Given the reasons discussed above, we think we can achieve the best geometry when x is smaller than y, but not too small, thus enjoying both good computation time and communication time to get the optimal performance.
# Section(4) - Strong and Weak Scaling
## Q4.a)
For size N1(n=1800), we get the following table and graph:
| Cores | Geometry | Gflops |
| ----- | -------- |:------ |
| 128 | 8 * 16 | 1254 |
| 192 | 4 * 48 | 1946 |
| 256 | 4 * 64 | 2194 |
| 384 | 8 * 48 | 2808 |
## Q4.b)
For experiments of N1, we could see the Gflops increase with the size of cores.

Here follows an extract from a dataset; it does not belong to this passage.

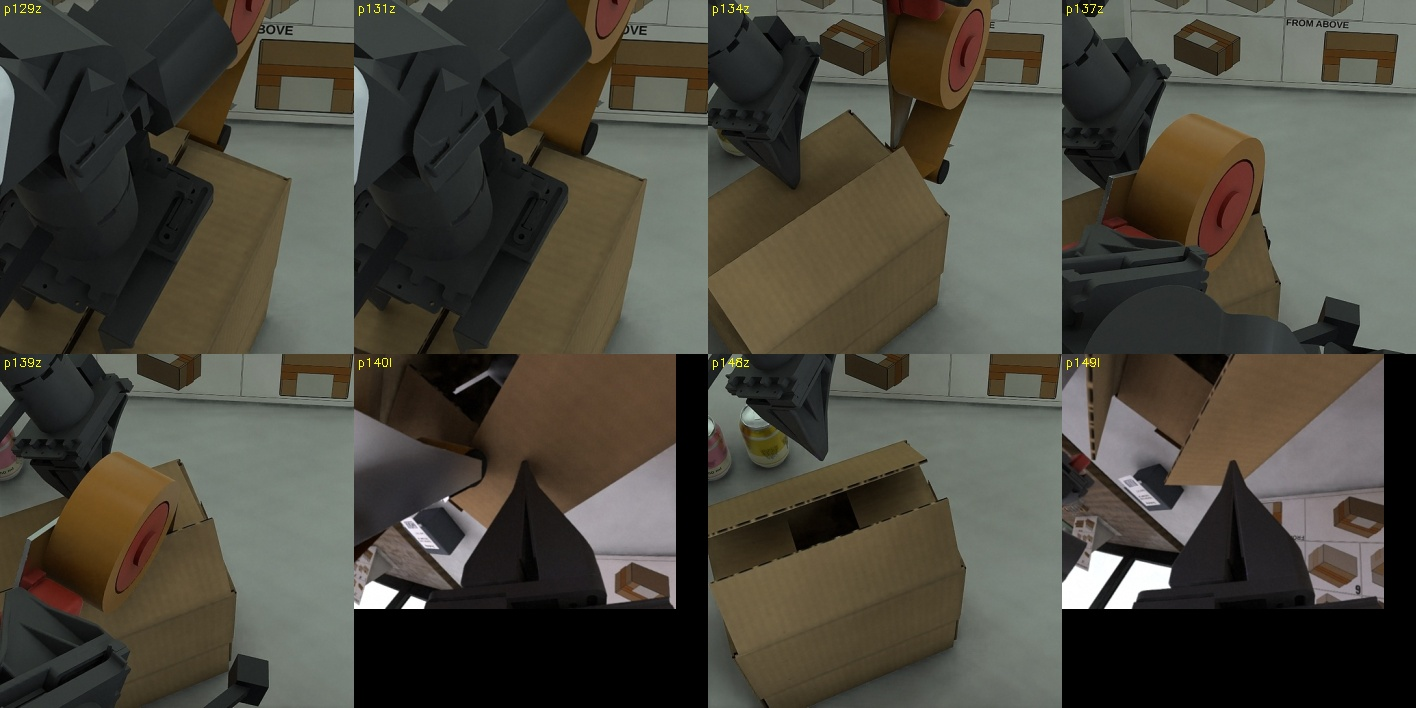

For experiment of N2, the Gflops also increase with the size of cores but a sharp increase occurs when core size is 384. We could also find out the incraseing from 128 to 256 is slower. We believe this is because the matrix size for N2 is larger(8000) leading to a larger communcation overhead. What is more, the iteration time of N1 is larger leading to a larger time of scattering.
# Section (5) Extra Credit: EC-a
We have implemented result plotting.
Here is the plot for n=300, i=10000:
In our implementation, the node 0 is responsible for gathering data and plotting, while conducting normal computation like other nodes. This is a problem deserved to solve because the plotting procedure will reduce the overall performance. One solution is to add another node to work on plotting by itself.
# Section(6) - Potential Future work
1. We could do more experiements to compare the performace of fused and unfused code.
2. We could write AVX code to further optimize the PDE and ODE computation.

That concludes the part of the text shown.